(Acossados por uma
enxorrada de ideias de pacotilha e por uma campanha presidencial desvalorizada
pelo candidato com maior notoriedade, o artigo de Pacheco Pereira deste sábado marcará a semana que aí vem)
Sou dos que pensa que as consequências do ajustamento
austeritário da TROIKA sob a complacência amplificadora da coligação PSD – CDS que
foi imposta à sociedade portuguesa para lhe assegurar o regresso aos mercados não
podem ser compreendidas no quadro limitado dos efeitos desproporcionadamente
recessivos que foram infringidos à economia portuguesa. A compreensão dos
custos de todo o processo é fundamental para se contextualizar não só o
resultado das eleições de outubro, quer na componente da vitória com
significativa perda de eleitores da coligação Paf, quer na “derrota” do PS, mas
também para se entender as razões da saída parlamentar encontrada. É neste
campo que o artigo de Pacheco Pereira nos traz um contributo inestimável para
compreender esse processo, num registo e conteúdo que passarão no meu modesto
entender a ser incontornáveis para continuarmos a compreender os prolongamentos
de tudo isto.
A argumentação de JPP é curiosa, pois tudo se passa como
se a situação nos obrigasse a um retrocesso de modelos de compreensão das
clivagens políticas contemporâneas em Portugal e na Europa. Distingue assim
entre vitória ideológica e derrota política da direita após as eleições de
outubro e defende o indesejável regresso à clivagem direita – esquerda para
compreender a moldagem de pensamento que os processos de ajustamento (e o
português não fugiu à regra porque teve um governo entusiasta na sua aplicação
instrumental para mais largos voos. A inculcação desse pensamento, da qual o próprio
PS não escapou, assumiu várias formas, mas o mais incisivo nessa função foi o
da punição do viver acima das possibilidades, construído com o objetivo de
deixar fora dos motivos que conduziram ao descalabro toda uma outra série de factos,
personagens, desvarios e abusos. A inculcação das questões orçamentais, desprovidas
de uma adequada contextualização nas debilidades mais estruturais do País, do
seu nível de atraso que condiciona toda e qualquer perceção dos limites do
endividamento, pretendeu generalizar o não generalizável, afunilar alternativas
e soluções e os partidos socialistas e social-democratas cavaram a sua própria
sepultura ou agonia ao não resistirem a essa cantilena.
Reivindicando-se da sua matriz social-democrata de raiz,
JPP insurge-se com a tomada de assalto da base ideológica do PSD, traduzida na
bondade com que Passos Coelho e o seu entorno mais imediato aceitaram complacentemente
a sua arrumação como direita.
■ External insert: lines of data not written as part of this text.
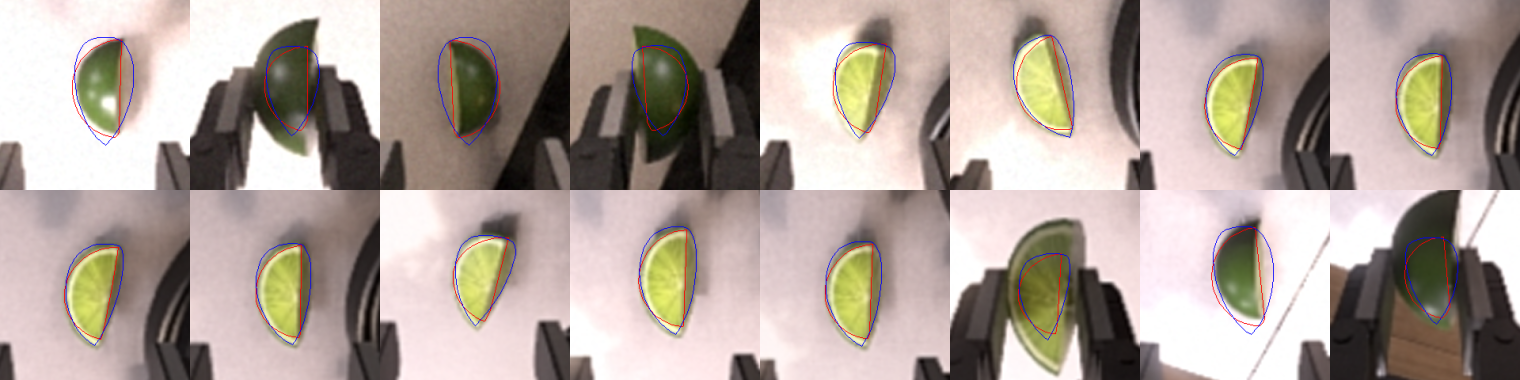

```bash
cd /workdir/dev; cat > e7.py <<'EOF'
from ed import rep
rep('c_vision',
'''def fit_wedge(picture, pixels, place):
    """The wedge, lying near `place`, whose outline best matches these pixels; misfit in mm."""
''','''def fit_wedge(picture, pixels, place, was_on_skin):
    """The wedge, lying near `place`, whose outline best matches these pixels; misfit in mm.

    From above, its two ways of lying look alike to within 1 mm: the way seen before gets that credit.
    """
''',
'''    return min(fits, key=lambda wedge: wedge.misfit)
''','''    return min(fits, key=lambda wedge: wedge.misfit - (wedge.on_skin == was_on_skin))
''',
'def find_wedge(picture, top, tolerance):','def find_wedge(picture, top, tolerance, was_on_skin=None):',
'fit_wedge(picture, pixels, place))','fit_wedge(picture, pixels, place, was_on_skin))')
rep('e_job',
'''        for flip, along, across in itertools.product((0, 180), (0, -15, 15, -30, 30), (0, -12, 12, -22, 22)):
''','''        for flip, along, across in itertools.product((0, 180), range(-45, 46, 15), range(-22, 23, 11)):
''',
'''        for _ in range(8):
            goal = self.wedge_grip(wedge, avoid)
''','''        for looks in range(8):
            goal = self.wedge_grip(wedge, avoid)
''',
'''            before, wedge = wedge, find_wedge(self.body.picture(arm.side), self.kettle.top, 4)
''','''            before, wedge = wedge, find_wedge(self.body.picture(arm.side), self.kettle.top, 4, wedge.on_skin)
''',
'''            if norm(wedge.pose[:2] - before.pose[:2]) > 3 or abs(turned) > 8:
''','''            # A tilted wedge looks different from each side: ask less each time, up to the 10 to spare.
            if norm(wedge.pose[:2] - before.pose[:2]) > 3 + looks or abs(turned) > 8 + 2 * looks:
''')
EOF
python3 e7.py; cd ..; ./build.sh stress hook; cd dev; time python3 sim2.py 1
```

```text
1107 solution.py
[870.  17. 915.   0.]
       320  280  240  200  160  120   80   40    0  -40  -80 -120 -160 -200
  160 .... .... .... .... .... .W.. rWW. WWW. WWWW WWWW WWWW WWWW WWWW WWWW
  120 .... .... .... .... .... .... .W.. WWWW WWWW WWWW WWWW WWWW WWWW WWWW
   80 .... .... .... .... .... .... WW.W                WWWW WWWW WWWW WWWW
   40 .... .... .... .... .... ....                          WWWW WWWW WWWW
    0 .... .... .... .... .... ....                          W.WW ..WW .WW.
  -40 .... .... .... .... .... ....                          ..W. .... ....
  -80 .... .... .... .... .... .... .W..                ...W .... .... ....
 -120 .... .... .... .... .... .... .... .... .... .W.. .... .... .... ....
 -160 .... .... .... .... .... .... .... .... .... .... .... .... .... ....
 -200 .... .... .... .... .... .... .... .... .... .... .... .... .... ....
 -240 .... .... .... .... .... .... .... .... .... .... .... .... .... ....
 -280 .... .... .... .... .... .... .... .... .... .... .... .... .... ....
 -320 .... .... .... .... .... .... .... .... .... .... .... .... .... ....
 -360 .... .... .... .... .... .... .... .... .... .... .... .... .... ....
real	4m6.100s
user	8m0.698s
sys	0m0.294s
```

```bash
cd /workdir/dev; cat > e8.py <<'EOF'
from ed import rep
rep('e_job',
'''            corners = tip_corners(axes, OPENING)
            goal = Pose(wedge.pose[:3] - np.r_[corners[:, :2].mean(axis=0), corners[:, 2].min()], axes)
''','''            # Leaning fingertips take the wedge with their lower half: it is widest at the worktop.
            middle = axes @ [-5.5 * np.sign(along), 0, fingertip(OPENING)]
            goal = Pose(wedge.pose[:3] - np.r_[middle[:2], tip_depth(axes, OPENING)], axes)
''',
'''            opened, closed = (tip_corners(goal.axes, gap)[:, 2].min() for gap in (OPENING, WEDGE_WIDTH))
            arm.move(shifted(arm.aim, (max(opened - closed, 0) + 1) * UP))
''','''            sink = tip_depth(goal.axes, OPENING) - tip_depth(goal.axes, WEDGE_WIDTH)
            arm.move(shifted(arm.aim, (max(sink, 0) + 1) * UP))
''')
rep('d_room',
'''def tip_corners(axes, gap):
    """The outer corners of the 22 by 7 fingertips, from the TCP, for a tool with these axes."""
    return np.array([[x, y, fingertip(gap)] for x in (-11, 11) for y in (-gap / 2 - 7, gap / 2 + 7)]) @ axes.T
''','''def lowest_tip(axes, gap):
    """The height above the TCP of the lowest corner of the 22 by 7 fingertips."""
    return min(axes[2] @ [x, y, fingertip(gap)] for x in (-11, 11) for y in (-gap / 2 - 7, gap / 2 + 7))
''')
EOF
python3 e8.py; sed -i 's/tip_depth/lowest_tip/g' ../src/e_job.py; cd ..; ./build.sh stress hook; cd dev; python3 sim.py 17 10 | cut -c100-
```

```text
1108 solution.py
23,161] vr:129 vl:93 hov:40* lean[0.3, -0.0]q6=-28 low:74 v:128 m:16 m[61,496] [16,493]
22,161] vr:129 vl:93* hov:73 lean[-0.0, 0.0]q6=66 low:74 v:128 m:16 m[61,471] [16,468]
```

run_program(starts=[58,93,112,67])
A arma letal do “quanto custa” passou a ser
discricionariamente limitada a certas alternativas que se querem combater e
ocultada sob a forma de que a Europa não o permite para outras causas.
Estou com JPP quando ele refere que uma grande parte das
reversões do acintosamente designado de “regoverno” por João Miguel Tavares conduzirá
apenas à recuperação de pequenas conquistas social-democratas e até democrata-
cristãs, numa linha de recentramento fundamental para que a sociedade
portuguesa possa respirar e que possam nela ter sentido outros arranjos políticos
parlamentares. Por isso, nos próximos tempos será crucial distinguir entre
reversões sem impacto orçamental e reversões a ter em conta nesse impacto
orçamental. Isto não significa estarmos também inculcados pela arma letal e
castradora do “quanto custa”. Não é isso. É que temos de ter em conta que uma
grande parte do universo para o qual a arma do “quanto custa” não é
desembainhada está em derrocada e para ser saneado vai produzir um longo e
tremendo impacto orçamental. E a verdadeira tragédia é que uma grande parte das
reversões que poderiam ter almofada de recursos com um mais desassombrado padrão
de escolhas públicas tem essa almofada comprometida pelos desvarios do outro
universo. A contenção e o rigor de bisturi que tudo isto vai implicar, ao mesmo
tempo que têm que ser superados os sorrisinhos cínicos do Eurogrupo ou do
Conselho Europeu, é tarefa de grande envergadura para a qual gostaria de ter a
certeza (que não tenho) que Governo e acordo parlamentar a tenham bem apreendido.
E, já agora, convinha acertar nas reversões que não têm
impacto orçamental. A da educação parece não ter começado bem, mesmo que bem-intencionada
e prosseguindo orientações compreensíveis.